Lab issue - Please check my projectile launcher calculations

[ranger275]

Lab issue -- Please check my projectile launcher calculations

I am making a lab for a class I teach and my results aren't working out and I need another pair of eyes to see if my method is wrong (I apologize if this should go in homework, but it isn't a homework question so I thought it should go here).

I have a projectile launcher. I used a force probe to find it took 7.5 N to push the launcher plug 3.5 cm or 0.035 m which gives me a spring constant of k=7.5/0.035=214. Using W=1/2kx^2 I found the KE of the projectile leaving the launcher to be KE=W=1/2(214)(0.035)^2=0.131 j. Setting KE=U I found the maximum height from 0.131=mgh where the projectile is 17 g or 0.017 kg so h=0.131/((0.017)(9.8))=0.79. When I fired the projectile my height was off by almost a factor of 2 so I think I am missing a factor of 2 somewhere. Any help would be appreciated.

 

[russ_watters]

Is the spring fully extended in the launcher? You said the launcher has a "plug" on it - did you consider its mass? I don't see anything wrong in your calc.

 

[Simon Bridge]

Since you have assumed that all the energy in the spring goes to height (gpe), and the energy in the spring is the work done to compress it, then Fd=mgh right? (where h is measured from the position of the projectile on the compressed spring ... did you apply a constant force all the way?)

h=(7.5x0.035)/(9.8x0.017)=1.5756m ... almost twice your calculation.
i.e. the result for a constant force applied the entire movement.

... Did your launcher fire 2x higher than calculated, or half as high?
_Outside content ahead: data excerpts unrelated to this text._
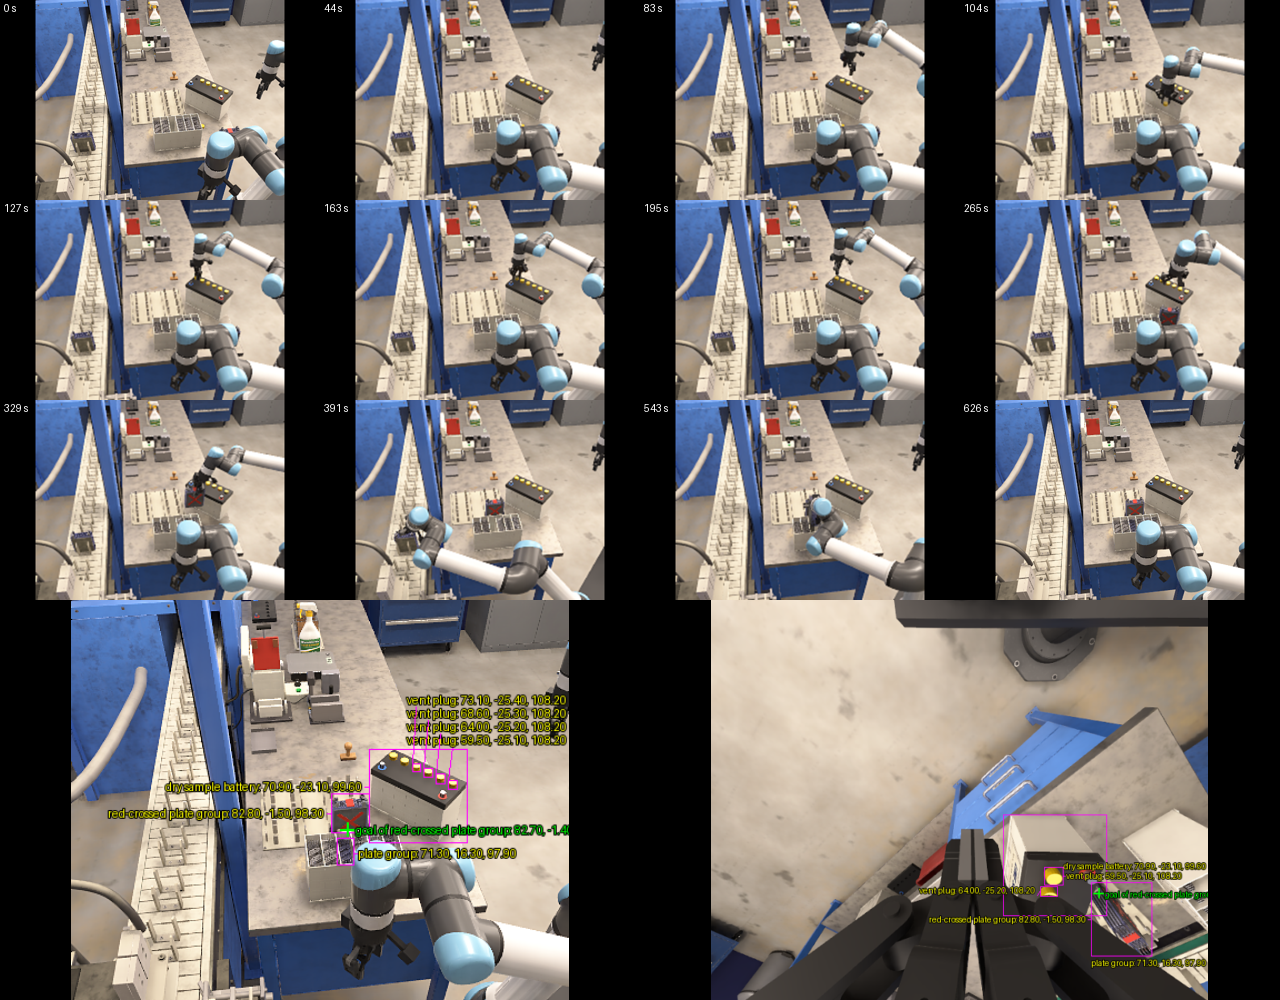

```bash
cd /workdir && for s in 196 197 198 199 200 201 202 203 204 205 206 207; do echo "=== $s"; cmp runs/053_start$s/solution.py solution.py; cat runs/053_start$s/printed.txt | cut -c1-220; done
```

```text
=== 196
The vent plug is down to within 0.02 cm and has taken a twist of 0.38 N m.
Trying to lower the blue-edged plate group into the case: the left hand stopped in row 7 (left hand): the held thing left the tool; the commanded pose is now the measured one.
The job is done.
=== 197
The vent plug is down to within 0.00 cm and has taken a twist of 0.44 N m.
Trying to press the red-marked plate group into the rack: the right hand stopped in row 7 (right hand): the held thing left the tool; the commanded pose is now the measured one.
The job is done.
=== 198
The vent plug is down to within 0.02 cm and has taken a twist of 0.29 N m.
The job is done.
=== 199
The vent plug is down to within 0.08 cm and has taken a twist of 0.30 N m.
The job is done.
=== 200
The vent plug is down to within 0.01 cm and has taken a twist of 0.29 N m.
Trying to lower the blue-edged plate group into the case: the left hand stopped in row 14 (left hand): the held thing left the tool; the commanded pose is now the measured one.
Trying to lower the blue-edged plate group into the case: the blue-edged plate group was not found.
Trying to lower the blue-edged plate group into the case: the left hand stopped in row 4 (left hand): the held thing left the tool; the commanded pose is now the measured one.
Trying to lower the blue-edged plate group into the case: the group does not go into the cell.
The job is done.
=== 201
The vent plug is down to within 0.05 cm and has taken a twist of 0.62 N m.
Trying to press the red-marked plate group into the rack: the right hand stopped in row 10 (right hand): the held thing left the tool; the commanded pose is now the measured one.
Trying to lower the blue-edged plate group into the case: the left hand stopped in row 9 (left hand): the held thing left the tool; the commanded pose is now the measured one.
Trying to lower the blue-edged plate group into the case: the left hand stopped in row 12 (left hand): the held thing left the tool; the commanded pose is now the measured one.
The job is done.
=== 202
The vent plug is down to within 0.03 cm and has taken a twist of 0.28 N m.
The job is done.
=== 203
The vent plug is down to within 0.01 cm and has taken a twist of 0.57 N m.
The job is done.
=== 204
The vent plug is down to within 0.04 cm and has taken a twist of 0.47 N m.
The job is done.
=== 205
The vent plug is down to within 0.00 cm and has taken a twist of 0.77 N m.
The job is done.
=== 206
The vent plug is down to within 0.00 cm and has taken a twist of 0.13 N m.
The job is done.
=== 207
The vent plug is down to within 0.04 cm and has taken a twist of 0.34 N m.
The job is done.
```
Check that the spring obeys hooks law?

 

[ranger275]

I had not thought of the mass of the plug. My actual height was 0.43 so it was a little more than half of my predicted height. The plug would have to have a mass of 0.173 kg to make that much difference (U(stored in spring)-U(gravity at max height from launcher)=U(gravity change in launcher), 1/2(214)(0.035)^2- (0.017)(9.8)(0.43)=M(9.8)(0.035). The entire launcher only weighs 0.192 kg so I don't think the magnetic plug is anywhere near that. The force can't be constant because the spring force increases as you push the projectile in. I calculated k for x=0.068 and got 208 so it appears to follow hookes law.
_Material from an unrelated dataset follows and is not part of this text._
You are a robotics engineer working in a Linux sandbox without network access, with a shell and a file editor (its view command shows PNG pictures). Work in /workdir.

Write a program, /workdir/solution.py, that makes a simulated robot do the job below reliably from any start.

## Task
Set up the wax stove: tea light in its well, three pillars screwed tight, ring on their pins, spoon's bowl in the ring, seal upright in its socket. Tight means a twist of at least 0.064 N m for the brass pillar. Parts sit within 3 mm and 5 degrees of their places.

I just had a thought. The launcher is magnetized to keep the ball from falling out. Could that be what is slowing the ball down? Thanks for the responses!

 

[Simon Bridge]

OK - so,

• for a spring that obeys hooks law (did you check)
• firing the projectile directly upwards
• neglecting -
  • air resistance
  • mass of the plug
  • rotation of the projectile (was it a ball?)
  • friction in the launcher
  • pull from the magnet
  • recoil of the launcher

$\frac{1}{2}Fd = mgh \Rightarrow h=79\text{cm}$​

You measured: $h=43\text{cm}$

Your rig sounds like a commercial one I've used before - it has an aluminium tube mounted on a protractor+plumb-line thing that you can bolt to a bench. The magnet is very weak so has almost no effect compared to other factors. iirc recoil of the launcher and air resistance were the biggest effects and we saw some effect from the rotation of the ball we used as a projectile.

The launcher had several settings that could be compared.
You can also compare time-of-flight for firing horizontally with just dropping the projectile from the same height.
(We used a pressure plate and a photogate.)
Also compare predicted range with actual range for horizontal firing - iirc: air resistance was not significant for the vertical movement but was for the horizontal ... higher speeds. It was also significant for firing vertically upwards - but I don't remember how significant it was.

 

[ranger275]

Thanks for all of the help. I think the launcher just doesn't covert the potential spring energy into kinetic energy very efficiently. Thanks again, especially Simon.

 

[Simon Bridge]

How did you determine that?
Did you account for the assumption you made in the test runs?
Could you test it by attempting to make the launcher more efficient.

Oh well - so long as you are happy with the results.